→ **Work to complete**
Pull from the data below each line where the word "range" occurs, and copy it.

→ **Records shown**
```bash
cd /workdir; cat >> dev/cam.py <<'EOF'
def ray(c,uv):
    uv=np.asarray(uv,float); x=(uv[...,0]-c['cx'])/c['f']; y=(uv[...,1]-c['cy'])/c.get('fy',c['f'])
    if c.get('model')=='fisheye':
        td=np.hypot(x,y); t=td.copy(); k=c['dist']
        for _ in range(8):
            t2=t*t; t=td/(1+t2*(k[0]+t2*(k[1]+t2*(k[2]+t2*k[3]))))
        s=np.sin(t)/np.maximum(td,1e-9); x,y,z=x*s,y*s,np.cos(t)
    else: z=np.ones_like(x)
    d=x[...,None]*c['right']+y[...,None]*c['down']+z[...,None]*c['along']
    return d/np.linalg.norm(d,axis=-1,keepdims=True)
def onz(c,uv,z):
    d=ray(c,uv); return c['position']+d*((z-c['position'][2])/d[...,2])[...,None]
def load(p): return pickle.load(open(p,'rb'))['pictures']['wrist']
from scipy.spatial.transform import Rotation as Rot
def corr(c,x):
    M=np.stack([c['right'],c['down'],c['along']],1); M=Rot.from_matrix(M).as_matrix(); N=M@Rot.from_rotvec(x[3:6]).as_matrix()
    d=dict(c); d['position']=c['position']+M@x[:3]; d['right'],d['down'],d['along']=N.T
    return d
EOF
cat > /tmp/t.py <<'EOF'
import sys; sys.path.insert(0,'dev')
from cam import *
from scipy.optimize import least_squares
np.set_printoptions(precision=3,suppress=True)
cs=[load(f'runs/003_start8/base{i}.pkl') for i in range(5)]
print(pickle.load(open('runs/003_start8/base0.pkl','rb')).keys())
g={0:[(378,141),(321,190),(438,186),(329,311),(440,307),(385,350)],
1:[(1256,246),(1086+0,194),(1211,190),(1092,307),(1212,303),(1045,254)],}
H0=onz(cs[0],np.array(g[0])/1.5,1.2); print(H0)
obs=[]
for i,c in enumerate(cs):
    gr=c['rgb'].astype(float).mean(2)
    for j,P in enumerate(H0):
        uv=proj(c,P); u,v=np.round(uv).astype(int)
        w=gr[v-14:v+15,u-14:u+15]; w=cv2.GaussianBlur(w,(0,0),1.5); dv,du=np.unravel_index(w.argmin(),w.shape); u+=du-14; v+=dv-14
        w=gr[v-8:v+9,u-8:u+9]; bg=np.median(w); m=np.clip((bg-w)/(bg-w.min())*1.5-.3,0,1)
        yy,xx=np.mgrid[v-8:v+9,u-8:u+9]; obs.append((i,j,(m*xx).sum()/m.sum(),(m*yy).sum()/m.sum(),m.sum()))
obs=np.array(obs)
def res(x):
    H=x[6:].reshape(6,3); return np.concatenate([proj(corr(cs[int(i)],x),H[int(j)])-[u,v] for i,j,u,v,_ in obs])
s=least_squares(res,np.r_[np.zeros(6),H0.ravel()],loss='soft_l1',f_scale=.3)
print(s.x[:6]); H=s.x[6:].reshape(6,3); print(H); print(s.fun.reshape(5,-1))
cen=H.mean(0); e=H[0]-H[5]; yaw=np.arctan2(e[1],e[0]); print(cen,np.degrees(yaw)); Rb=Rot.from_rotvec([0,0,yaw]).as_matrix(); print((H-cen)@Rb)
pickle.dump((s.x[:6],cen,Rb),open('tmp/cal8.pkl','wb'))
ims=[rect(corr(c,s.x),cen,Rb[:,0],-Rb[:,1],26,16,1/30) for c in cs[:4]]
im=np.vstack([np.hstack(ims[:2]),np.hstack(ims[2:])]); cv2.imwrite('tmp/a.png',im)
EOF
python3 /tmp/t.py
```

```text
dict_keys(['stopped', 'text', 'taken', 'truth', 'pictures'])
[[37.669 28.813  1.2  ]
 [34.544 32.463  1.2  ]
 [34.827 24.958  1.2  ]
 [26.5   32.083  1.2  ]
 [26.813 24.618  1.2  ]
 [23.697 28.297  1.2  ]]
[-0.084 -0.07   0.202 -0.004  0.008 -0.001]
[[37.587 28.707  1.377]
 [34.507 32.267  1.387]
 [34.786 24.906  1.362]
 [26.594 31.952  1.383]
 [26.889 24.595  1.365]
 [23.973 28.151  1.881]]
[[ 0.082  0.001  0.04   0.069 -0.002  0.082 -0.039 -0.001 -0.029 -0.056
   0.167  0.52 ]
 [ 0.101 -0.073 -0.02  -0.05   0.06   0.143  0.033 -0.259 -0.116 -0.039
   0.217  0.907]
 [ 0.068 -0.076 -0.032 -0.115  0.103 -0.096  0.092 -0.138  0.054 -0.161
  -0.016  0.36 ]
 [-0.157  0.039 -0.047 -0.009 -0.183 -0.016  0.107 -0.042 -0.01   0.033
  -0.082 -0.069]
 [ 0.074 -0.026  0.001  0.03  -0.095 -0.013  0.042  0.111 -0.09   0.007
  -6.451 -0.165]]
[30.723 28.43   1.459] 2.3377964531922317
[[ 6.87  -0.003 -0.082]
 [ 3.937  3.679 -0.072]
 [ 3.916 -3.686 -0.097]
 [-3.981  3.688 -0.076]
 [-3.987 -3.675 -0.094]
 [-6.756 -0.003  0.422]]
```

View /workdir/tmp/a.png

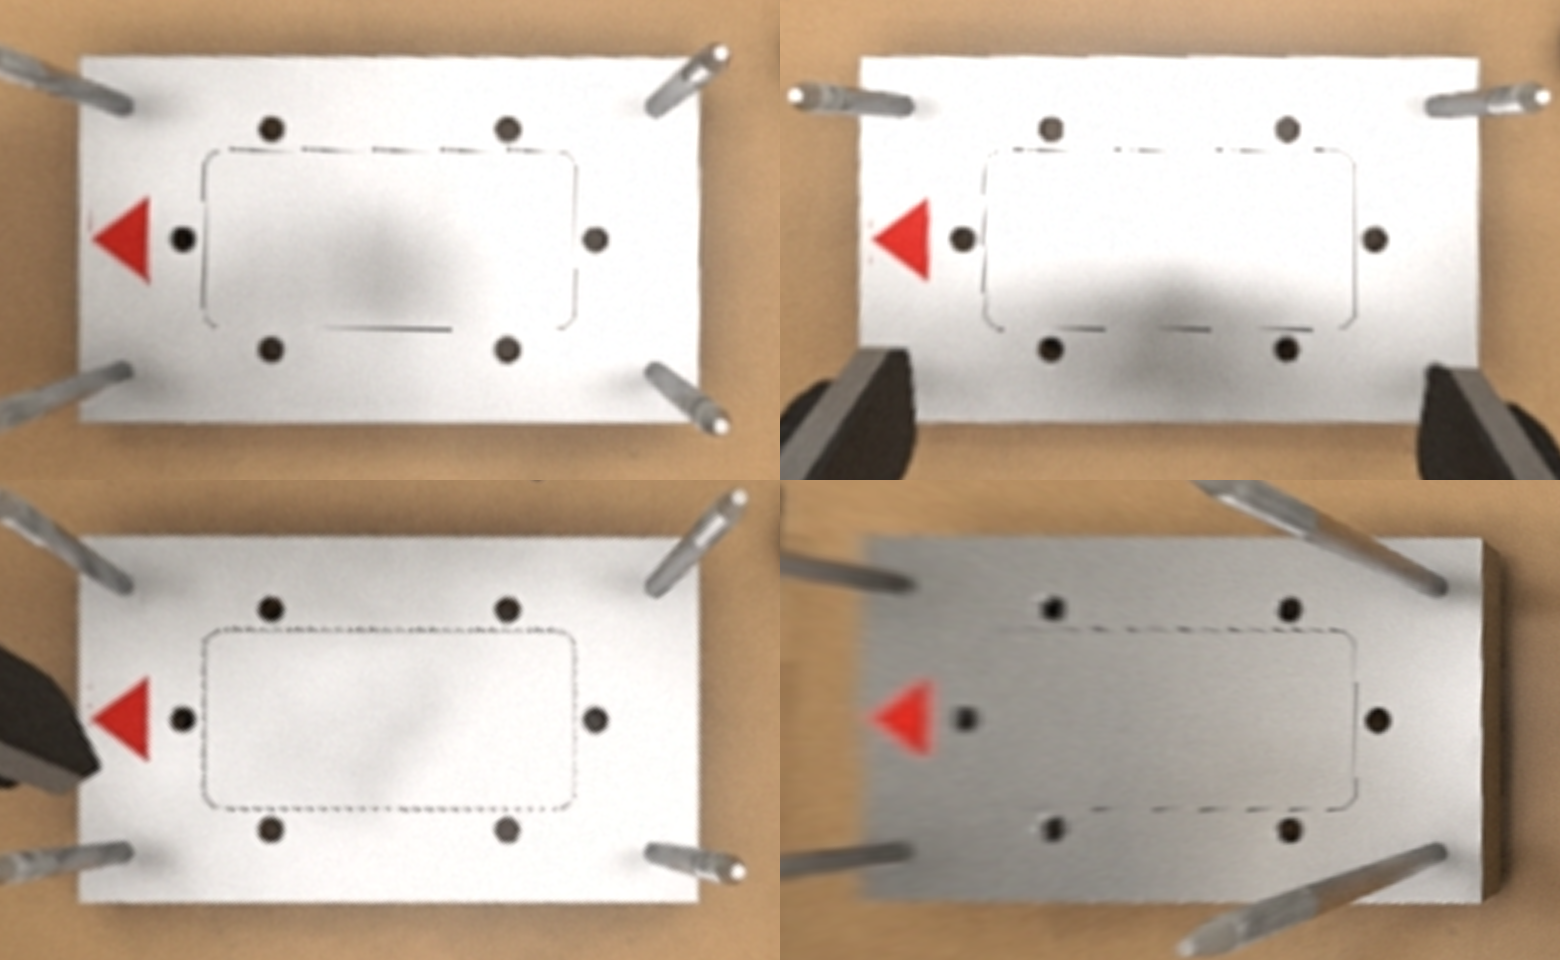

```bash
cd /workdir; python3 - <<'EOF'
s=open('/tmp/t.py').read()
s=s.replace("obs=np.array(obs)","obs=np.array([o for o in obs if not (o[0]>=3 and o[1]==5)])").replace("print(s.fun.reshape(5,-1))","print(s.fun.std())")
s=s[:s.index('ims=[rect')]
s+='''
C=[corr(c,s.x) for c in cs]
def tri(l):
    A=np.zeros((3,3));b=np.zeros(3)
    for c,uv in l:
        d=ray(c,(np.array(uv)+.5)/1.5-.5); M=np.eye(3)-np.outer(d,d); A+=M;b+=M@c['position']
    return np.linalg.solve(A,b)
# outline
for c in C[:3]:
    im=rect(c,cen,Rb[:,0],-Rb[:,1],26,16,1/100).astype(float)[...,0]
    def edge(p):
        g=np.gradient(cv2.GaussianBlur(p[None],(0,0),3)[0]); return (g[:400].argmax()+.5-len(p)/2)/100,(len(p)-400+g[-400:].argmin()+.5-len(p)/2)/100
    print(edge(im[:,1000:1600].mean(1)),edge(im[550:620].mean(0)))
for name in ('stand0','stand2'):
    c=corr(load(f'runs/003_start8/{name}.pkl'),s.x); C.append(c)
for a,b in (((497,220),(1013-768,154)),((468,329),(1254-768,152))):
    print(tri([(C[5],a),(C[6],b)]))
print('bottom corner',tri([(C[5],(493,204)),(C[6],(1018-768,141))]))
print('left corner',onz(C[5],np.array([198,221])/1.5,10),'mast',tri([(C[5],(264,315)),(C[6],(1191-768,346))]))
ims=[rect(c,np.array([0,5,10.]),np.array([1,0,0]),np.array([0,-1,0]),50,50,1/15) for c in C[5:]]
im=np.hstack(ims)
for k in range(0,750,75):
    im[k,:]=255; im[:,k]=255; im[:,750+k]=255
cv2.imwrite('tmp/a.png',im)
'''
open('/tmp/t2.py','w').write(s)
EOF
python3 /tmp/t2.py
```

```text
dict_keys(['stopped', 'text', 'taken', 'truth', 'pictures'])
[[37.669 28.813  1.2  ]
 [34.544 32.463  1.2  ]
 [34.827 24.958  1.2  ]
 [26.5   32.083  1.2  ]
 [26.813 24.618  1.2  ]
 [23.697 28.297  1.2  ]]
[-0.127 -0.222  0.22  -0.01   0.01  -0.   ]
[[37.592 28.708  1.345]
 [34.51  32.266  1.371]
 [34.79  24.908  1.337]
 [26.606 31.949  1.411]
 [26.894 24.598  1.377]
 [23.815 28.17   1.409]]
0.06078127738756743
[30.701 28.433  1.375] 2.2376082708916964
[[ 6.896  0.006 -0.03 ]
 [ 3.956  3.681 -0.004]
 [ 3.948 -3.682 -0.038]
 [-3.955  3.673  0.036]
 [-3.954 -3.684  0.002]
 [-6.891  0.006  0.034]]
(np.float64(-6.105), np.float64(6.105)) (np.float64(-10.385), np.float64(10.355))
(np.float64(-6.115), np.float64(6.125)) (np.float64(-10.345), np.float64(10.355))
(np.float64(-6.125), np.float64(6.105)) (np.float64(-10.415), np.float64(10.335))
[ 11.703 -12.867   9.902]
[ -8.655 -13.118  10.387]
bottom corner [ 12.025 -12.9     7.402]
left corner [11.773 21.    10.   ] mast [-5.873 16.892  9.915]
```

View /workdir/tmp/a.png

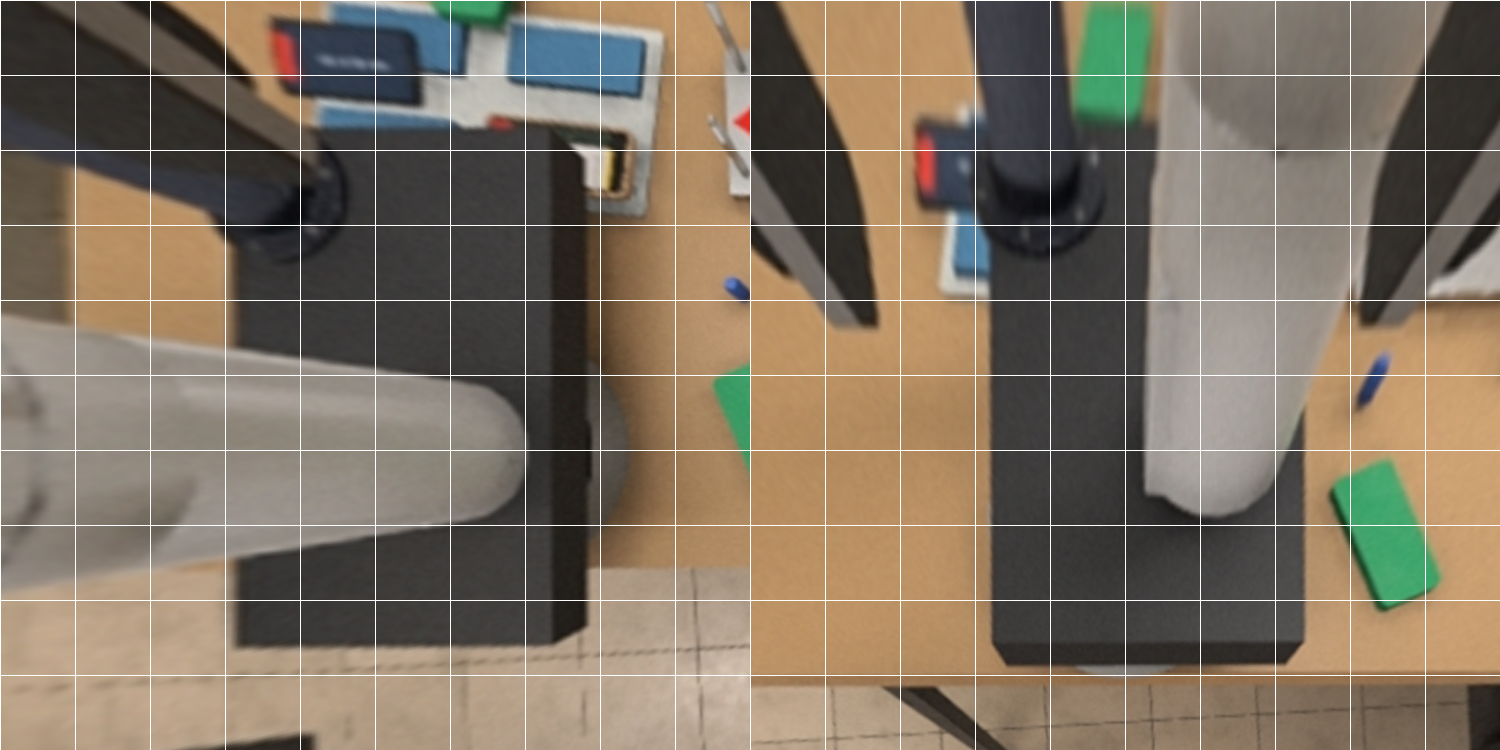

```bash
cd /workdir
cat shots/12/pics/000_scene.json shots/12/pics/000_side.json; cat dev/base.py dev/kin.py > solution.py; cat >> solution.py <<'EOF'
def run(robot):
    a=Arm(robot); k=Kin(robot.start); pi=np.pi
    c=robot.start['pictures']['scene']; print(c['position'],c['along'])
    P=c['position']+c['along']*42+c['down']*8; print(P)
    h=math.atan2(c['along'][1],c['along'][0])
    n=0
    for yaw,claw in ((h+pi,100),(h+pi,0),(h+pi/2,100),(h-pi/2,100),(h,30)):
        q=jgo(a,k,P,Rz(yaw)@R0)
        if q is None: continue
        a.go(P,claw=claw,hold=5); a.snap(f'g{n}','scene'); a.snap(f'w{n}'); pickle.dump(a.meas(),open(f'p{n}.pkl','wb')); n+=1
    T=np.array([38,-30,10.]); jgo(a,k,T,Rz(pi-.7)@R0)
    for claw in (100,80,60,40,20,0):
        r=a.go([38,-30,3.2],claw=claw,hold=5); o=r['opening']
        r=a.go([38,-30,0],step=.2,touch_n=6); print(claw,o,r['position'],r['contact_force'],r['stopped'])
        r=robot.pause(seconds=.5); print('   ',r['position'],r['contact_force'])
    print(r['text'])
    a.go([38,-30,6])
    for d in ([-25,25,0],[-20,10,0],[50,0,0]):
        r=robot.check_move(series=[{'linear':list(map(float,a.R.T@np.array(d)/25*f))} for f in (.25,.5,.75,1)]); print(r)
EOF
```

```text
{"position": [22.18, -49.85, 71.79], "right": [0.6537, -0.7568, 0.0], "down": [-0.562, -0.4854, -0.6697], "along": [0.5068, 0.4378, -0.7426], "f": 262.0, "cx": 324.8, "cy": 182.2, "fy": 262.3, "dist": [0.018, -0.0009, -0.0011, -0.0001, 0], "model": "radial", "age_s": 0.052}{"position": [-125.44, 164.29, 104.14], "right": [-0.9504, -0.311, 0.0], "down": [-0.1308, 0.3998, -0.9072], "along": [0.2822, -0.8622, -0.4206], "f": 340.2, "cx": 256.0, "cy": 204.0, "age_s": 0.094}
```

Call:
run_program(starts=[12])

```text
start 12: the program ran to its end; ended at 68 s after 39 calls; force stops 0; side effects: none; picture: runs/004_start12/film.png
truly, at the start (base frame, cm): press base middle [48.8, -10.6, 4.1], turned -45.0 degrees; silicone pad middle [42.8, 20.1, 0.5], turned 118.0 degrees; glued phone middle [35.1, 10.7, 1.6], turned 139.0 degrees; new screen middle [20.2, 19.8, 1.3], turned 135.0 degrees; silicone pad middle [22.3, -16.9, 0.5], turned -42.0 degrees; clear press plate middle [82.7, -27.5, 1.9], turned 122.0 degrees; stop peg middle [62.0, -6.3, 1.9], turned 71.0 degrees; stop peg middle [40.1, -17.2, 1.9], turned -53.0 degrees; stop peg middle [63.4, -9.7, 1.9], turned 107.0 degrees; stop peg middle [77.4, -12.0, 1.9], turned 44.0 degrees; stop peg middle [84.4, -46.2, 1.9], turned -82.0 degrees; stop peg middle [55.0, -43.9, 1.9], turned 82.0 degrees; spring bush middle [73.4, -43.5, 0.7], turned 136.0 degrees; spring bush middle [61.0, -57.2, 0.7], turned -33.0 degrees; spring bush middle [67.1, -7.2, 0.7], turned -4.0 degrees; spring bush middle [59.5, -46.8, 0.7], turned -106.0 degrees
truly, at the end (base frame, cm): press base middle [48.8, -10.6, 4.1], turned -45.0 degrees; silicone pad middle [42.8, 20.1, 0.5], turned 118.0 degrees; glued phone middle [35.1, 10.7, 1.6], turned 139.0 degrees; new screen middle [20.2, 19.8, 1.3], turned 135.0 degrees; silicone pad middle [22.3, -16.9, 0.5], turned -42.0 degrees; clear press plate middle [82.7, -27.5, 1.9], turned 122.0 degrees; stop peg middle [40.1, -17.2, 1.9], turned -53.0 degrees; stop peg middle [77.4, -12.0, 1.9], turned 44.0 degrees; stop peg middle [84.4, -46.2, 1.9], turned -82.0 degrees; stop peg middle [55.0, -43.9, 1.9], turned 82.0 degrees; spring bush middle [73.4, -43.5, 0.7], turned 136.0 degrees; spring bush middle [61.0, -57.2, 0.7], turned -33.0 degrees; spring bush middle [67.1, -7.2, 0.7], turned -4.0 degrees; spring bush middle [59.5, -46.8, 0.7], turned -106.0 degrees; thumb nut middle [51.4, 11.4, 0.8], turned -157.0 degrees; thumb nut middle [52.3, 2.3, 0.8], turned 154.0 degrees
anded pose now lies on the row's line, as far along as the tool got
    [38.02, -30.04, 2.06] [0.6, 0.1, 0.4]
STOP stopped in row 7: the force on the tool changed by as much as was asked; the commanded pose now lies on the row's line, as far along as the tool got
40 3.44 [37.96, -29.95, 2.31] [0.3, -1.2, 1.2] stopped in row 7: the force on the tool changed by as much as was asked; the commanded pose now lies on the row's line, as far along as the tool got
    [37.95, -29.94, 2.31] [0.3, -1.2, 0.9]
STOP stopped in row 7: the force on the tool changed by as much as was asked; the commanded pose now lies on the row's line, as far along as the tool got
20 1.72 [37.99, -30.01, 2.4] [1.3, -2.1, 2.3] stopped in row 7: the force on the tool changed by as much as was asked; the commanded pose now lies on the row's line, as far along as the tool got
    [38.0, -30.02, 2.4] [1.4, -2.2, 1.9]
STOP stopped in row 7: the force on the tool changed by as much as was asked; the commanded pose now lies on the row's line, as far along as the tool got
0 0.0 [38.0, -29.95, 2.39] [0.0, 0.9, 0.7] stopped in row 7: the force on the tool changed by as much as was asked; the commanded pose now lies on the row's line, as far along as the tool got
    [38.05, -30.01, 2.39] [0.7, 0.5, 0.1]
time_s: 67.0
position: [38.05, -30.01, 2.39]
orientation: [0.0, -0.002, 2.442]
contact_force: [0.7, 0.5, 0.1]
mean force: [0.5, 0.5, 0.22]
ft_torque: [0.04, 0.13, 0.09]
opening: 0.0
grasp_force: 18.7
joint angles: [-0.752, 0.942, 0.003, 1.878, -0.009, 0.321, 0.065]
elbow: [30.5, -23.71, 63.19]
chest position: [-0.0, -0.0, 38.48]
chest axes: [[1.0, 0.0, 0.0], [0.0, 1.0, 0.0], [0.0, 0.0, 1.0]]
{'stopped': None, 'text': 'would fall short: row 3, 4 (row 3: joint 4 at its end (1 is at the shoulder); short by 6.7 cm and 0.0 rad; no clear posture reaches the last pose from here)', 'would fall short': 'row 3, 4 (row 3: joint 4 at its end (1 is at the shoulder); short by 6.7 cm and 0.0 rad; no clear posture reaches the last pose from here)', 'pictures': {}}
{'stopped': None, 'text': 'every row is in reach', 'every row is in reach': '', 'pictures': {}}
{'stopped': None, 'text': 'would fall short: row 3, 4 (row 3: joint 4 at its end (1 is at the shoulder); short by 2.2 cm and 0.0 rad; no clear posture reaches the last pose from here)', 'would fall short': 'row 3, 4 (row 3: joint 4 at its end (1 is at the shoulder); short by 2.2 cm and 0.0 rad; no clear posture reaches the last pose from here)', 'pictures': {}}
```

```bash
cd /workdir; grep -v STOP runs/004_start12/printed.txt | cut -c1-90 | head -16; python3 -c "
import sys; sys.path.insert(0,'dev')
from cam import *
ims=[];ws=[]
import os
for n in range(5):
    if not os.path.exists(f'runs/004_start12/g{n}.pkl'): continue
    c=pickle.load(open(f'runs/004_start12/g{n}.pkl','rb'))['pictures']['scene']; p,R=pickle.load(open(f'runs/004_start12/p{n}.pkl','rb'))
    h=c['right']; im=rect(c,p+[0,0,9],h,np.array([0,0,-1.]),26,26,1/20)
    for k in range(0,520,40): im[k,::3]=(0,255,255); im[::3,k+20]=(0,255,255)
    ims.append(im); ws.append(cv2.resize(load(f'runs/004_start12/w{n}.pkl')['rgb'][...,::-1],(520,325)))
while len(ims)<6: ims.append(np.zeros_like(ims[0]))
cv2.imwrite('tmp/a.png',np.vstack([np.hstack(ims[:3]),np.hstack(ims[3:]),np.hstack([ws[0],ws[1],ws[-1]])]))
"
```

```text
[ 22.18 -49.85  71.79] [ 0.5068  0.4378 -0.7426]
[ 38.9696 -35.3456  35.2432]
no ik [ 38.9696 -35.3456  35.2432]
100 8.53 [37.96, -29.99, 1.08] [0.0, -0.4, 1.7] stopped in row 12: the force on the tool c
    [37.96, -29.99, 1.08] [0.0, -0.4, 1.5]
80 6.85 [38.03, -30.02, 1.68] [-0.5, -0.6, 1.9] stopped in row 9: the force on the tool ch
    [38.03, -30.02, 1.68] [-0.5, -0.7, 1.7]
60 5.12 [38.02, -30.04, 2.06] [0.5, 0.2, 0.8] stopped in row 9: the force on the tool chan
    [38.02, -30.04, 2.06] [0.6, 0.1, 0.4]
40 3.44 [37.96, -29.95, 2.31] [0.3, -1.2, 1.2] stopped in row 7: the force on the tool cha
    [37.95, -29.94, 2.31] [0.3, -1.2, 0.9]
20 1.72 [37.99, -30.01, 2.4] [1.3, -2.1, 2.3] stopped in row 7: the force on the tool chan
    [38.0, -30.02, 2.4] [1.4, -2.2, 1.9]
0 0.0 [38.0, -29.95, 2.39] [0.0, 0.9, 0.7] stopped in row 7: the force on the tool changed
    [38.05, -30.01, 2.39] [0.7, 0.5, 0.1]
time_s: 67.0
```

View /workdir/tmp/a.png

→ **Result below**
        for _ in range(8):
cs=[load(f'runs/003_start8/base{i}.pkl') for i in range(5)]
for k in range(0,750,75):
for n in range(5):
    for k in range(0,520,40): im[k,::3]=(0,255,255); im[::3,k+20]=(0,255,255)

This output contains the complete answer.